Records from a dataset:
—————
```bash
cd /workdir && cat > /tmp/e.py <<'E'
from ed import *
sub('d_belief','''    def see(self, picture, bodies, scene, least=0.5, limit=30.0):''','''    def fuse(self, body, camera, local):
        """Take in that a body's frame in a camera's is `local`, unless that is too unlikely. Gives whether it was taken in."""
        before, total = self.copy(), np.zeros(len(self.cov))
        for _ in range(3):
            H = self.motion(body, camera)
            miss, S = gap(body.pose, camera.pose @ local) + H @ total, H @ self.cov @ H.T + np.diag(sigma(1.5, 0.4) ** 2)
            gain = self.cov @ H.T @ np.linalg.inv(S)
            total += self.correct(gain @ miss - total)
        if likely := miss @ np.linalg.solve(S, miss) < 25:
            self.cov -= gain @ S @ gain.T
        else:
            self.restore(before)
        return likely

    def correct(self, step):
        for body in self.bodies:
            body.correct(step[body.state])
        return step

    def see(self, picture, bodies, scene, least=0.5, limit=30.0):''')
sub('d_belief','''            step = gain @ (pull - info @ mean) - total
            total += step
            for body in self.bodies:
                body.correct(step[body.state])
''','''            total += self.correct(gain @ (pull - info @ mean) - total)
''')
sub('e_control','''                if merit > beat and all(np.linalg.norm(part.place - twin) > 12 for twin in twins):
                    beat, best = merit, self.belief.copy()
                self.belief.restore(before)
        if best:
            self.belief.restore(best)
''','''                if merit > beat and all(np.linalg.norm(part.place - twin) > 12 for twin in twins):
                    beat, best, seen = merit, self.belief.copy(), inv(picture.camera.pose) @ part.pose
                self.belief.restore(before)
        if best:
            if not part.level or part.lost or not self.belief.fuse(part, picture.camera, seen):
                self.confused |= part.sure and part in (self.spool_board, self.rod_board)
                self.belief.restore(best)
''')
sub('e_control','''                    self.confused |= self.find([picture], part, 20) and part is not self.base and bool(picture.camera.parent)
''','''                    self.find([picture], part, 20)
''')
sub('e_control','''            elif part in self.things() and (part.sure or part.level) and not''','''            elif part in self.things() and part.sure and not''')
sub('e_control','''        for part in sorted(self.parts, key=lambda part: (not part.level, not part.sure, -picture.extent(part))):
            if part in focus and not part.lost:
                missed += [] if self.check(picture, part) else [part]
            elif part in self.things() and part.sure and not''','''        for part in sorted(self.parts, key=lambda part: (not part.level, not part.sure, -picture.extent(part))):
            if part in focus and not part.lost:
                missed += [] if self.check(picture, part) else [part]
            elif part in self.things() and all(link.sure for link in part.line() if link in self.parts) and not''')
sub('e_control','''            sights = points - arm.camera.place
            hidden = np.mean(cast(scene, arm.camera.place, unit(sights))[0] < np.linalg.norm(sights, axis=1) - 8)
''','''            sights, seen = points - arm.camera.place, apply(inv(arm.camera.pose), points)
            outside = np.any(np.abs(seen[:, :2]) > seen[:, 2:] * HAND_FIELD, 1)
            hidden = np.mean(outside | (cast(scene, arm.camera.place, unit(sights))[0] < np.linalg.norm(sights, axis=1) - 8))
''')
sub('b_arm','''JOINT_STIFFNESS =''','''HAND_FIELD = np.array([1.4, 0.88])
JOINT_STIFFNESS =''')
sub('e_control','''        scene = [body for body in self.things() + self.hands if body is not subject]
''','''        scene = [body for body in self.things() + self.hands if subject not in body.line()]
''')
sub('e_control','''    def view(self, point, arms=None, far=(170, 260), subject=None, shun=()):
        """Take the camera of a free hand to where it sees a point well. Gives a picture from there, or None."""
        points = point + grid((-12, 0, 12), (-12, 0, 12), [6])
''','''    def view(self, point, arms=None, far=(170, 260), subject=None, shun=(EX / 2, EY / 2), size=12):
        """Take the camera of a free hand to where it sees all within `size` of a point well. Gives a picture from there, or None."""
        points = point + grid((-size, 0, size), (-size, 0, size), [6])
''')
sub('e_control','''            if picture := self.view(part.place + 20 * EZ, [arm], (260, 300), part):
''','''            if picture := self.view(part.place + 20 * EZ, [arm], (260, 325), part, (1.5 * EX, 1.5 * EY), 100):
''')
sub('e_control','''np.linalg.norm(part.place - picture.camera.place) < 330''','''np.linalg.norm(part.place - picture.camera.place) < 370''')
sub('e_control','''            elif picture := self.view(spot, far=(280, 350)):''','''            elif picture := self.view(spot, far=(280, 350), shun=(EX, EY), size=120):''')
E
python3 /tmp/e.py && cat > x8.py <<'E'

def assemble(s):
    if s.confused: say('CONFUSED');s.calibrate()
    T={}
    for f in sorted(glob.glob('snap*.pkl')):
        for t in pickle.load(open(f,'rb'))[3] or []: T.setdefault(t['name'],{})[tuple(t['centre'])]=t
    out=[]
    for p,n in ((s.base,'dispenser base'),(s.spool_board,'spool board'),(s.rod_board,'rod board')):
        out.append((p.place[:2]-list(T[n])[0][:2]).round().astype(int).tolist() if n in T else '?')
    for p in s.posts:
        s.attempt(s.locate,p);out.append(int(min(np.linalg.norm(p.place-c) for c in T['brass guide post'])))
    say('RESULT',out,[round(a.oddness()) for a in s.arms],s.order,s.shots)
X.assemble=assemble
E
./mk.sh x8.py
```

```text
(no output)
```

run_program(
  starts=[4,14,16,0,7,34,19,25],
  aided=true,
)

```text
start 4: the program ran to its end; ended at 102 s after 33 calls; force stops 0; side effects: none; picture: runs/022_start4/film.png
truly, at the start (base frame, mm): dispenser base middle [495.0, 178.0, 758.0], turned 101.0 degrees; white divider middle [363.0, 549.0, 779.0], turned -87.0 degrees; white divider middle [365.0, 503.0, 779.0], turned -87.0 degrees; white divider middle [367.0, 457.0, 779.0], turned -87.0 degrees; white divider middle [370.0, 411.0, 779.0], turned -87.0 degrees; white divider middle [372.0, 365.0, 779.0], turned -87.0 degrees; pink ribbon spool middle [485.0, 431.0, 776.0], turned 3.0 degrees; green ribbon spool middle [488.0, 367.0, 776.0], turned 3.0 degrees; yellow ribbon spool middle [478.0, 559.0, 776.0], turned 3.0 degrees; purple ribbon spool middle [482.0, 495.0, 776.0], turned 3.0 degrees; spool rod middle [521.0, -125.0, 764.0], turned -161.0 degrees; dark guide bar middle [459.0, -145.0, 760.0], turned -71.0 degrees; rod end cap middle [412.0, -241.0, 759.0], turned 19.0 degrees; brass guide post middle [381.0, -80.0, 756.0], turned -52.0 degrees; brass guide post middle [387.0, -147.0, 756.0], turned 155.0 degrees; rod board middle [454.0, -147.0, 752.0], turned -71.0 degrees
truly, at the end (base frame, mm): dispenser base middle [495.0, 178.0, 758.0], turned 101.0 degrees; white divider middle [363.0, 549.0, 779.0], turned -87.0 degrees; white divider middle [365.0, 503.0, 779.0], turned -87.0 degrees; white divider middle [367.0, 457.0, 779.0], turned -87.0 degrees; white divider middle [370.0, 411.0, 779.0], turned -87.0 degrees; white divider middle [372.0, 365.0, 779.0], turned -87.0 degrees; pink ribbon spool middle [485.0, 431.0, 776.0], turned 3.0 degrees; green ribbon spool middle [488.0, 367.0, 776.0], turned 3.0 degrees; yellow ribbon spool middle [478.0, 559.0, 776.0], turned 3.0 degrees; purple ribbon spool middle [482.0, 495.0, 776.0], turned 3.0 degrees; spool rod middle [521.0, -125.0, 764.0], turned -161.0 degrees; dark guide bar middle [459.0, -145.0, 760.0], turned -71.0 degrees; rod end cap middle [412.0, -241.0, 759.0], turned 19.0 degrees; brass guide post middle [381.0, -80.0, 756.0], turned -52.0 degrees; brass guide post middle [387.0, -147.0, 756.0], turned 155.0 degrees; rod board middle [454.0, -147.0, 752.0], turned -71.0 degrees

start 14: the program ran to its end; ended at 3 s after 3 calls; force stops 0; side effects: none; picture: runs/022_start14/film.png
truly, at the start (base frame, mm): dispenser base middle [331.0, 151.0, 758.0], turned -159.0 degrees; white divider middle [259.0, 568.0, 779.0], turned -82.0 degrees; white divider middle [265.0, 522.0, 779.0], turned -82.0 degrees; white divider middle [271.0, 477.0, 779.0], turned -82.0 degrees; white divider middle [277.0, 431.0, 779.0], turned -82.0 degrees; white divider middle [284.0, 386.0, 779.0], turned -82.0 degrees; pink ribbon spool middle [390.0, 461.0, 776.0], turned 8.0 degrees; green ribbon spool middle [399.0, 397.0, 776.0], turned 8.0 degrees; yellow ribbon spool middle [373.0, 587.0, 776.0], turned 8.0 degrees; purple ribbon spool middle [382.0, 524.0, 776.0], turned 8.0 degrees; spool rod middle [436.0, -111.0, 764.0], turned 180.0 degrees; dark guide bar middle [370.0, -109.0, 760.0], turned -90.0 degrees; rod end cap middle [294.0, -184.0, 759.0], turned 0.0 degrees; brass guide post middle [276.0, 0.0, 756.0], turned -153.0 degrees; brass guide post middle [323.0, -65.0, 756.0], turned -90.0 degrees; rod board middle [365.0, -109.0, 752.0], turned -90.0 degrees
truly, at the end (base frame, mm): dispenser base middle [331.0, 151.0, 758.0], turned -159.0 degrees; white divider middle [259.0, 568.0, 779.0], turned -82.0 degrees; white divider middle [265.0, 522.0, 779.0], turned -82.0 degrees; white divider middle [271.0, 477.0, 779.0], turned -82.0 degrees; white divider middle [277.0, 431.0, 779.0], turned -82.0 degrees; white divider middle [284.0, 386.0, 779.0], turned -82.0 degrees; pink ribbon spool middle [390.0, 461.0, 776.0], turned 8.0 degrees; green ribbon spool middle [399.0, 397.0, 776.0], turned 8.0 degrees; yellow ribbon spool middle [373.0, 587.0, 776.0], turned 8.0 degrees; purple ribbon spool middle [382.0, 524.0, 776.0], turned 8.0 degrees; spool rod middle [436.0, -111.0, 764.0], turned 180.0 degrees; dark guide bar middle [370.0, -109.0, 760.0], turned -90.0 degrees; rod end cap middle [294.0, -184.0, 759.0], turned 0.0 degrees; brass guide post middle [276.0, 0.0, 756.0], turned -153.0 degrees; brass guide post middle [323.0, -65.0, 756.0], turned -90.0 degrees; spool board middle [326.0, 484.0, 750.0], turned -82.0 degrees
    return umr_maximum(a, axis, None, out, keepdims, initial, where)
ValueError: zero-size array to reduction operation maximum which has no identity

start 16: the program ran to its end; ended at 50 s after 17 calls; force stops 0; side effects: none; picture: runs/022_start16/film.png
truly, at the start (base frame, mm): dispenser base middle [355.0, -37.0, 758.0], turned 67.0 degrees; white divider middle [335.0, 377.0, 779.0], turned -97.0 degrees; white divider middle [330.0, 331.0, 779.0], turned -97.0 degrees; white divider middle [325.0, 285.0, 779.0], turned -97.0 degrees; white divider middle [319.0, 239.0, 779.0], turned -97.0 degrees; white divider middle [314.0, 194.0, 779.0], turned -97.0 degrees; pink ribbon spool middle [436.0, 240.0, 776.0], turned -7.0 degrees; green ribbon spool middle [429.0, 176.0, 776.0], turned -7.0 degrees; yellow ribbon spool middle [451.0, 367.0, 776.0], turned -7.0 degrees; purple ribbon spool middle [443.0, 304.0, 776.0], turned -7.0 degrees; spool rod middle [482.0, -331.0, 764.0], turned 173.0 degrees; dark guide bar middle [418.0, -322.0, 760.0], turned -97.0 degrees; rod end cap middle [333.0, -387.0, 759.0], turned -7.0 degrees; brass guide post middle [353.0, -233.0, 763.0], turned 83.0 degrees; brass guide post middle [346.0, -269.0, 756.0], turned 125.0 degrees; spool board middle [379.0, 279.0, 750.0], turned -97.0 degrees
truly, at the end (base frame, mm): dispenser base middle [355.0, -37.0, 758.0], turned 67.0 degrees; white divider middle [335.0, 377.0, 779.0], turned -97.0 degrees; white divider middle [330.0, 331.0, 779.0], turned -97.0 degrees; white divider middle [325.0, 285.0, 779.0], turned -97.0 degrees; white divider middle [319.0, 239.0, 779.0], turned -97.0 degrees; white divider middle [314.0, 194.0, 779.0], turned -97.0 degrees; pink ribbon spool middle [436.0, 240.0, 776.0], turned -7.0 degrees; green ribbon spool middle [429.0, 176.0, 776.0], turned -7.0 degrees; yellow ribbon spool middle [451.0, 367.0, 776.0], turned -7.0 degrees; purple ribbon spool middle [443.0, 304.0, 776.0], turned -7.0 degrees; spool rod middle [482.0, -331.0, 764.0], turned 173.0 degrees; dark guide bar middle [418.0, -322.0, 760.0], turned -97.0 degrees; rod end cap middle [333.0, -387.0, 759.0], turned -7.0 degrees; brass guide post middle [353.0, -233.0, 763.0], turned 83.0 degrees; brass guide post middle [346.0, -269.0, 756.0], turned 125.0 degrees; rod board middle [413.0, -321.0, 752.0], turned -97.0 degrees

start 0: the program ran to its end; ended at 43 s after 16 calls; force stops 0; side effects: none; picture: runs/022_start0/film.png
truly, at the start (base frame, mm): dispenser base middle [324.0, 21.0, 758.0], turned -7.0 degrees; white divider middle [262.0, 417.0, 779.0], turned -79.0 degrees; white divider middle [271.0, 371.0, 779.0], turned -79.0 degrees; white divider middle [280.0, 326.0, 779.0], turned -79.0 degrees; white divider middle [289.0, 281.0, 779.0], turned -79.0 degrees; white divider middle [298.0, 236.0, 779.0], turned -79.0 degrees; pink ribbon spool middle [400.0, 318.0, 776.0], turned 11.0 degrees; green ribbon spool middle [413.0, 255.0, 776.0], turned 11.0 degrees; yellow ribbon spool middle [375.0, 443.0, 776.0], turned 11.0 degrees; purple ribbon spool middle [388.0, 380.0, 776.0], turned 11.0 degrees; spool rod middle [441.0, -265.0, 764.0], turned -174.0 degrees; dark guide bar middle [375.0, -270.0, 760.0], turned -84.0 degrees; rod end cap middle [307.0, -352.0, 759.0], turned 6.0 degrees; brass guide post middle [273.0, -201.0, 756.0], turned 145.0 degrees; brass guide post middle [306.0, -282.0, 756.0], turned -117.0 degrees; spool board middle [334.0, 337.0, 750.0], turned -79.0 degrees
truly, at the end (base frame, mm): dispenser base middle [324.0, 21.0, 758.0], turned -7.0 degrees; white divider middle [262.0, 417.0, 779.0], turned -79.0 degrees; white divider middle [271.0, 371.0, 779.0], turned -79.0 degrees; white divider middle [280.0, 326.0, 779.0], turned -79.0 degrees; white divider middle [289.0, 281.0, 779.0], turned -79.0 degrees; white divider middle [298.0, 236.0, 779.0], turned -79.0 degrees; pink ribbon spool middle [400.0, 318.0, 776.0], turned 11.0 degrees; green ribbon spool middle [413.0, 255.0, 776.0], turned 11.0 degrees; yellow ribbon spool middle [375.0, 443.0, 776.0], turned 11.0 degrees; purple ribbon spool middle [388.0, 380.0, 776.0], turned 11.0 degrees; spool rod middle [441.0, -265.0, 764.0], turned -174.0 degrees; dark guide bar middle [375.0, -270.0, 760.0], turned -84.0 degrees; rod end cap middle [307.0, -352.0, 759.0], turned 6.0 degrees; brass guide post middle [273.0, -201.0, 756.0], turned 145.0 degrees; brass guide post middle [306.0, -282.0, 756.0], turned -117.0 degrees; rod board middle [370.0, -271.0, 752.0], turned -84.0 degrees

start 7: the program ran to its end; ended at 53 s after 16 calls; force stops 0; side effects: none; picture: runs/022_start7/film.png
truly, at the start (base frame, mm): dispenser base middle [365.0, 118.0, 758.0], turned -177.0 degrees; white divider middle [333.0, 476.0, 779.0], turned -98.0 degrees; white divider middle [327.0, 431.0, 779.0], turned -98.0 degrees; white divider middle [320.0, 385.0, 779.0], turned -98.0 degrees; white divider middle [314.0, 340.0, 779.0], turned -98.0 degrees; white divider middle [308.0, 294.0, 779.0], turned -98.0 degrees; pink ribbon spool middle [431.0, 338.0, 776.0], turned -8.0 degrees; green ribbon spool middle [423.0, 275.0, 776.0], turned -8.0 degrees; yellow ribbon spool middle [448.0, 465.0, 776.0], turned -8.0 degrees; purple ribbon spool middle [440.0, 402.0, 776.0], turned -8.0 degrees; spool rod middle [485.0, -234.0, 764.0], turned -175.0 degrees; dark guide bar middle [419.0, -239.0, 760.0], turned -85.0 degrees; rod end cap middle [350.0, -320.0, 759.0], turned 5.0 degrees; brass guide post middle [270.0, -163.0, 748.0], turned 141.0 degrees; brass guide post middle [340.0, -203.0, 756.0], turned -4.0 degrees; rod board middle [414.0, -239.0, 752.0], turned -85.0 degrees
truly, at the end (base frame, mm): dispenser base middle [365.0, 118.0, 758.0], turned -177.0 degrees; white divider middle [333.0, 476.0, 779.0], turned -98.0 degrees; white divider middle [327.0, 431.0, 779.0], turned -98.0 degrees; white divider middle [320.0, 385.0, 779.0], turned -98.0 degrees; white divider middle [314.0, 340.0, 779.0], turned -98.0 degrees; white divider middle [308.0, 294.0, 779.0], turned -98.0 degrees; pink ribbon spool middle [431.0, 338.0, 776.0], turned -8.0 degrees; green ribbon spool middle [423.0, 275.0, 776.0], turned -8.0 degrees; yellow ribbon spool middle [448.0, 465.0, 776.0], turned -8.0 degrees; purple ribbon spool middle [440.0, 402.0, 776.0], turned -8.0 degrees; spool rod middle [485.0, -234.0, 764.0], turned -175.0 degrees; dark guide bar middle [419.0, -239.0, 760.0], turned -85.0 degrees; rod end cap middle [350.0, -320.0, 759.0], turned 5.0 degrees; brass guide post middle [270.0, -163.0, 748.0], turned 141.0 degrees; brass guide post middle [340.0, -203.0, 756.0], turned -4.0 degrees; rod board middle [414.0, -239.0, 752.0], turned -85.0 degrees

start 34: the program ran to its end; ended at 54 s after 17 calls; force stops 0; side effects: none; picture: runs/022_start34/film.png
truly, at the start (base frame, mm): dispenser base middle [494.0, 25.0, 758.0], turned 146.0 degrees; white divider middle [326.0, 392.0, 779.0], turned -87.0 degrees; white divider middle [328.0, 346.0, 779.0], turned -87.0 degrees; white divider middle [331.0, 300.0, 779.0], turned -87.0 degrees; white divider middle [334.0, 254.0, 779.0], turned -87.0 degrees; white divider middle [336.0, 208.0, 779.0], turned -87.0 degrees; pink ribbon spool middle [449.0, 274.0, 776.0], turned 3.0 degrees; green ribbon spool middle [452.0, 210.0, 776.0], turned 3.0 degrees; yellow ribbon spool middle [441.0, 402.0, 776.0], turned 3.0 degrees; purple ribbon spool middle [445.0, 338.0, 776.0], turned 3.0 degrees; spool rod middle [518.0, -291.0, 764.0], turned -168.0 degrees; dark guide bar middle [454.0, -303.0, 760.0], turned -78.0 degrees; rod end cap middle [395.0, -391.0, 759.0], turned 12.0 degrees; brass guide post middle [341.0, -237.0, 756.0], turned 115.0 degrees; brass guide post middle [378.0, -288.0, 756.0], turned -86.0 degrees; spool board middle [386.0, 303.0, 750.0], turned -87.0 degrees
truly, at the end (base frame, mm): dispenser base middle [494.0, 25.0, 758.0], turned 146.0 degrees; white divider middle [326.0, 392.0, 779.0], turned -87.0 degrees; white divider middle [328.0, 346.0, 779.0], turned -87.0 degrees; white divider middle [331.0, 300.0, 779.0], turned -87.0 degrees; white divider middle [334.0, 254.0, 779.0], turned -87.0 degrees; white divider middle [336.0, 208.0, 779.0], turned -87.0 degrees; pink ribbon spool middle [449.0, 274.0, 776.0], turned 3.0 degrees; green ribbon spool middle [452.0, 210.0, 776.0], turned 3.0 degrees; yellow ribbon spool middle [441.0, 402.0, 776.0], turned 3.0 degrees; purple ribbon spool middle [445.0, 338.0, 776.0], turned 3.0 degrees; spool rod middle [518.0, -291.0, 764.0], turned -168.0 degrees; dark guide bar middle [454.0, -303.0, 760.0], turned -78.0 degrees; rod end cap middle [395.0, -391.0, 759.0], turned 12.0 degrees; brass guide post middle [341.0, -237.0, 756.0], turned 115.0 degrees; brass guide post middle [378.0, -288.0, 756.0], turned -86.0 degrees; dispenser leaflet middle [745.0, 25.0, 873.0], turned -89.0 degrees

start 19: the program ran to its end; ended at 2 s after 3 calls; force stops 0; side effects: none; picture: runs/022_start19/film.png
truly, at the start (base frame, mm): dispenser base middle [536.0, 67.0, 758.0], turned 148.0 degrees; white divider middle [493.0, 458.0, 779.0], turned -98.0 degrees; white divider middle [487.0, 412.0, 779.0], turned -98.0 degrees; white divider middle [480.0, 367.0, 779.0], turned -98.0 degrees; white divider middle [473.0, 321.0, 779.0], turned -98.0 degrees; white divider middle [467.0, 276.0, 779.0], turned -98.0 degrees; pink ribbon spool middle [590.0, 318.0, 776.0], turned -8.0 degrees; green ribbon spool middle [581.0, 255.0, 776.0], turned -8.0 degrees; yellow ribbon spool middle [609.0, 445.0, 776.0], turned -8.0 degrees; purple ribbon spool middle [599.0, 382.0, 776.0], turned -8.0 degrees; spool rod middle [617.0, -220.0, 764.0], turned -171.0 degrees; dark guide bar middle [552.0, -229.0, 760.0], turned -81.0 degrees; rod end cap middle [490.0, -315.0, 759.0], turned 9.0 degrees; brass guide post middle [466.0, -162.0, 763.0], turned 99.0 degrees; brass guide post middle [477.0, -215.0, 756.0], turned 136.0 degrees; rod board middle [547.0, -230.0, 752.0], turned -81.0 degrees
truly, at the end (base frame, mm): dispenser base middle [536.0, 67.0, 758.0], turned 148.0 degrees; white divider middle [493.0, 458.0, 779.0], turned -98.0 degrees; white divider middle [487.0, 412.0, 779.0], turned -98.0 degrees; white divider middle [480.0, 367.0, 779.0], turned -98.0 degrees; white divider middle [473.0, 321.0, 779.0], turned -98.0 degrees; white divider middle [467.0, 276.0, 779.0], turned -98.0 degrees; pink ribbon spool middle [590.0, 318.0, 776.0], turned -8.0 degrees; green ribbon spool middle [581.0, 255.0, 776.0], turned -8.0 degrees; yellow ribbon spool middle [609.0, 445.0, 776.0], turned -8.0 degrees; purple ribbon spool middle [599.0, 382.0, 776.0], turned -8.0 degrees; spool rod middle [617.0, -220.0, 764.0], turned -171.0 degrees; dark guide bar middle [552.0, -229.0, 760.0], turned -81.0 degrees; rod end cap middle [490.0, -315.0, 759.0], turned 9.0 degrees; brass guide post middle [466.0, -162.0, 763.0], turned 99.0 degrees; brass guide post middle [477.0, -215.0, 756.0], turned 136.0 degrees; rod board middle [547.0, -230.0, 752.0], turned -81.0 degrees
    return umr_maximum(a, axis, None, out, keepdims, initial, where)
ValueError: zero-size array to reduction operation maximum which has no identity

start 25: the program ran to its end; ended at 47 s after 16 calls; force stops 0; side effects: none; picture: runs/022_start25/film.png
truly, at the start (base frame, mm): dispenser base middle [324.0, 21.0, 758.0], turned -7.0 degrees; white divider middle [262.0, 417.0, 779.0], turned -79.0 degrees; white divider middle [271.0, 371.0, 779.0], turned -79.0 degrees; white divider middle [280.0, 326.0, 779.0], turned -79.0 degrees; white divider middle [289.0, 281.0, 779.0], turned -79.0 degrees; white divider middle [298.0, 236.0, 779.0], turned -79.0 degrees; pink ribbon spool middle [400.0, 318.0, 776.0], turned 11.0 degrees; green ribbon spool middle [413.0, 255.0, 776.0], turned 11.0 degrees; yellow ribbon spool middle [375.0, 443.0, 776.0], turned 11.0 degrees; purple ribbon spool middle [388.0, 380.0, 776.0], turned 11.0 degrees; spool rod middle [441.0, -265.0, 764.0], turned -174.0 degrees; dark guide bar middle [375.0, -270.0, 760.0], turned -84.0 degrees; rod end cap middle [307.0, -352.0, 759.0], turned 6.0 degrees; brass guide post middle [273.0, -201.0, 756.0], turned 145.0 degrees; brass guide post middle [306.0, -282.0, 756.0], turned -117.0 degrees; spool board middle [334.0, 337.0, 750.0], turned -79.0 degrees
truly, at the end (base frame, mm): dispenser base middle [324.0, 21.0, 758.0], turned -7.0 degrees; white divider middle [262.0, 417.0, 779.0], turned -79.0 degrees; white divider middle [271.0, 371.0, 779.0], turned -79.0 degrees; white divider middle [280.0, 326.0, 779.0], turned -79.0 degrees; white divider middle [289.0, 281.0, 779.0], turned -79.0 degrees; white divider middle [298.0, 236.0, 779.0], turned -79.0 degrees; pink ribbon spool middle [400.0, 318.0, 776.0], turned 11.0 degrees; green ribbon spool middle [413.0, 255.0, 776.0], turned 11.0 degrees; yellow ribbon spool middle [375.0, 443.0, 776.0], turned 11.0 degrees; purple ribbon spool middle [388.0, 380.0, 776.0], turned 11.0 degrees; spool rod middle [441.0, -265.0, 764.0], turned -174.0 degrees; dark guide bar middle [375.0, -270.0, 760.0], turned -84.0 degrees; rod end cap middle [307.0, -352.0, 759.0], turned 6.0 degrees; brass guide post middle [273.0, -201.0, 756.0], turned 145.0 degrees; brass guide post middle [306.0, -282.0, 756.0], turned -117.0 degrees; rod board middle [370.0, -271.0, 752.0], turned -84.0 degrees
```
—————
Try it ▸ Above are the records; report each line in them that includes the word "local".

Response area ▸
sub('d_belief','''    def see(self, picture, bodies, scene, least=0.5, limit=30.0):''','''    def fuse(self, body, camera, local):
        """Take in that a body's frame in a camera's is `local`, unless that is too unlikely. Gives whether it was taken in."""
            miss, S = gap(body.pose, camera.pose @ local) + H @ total, H @ self.cov @ H.T + np.diag(sigma(1.5, 0.4) ** 2)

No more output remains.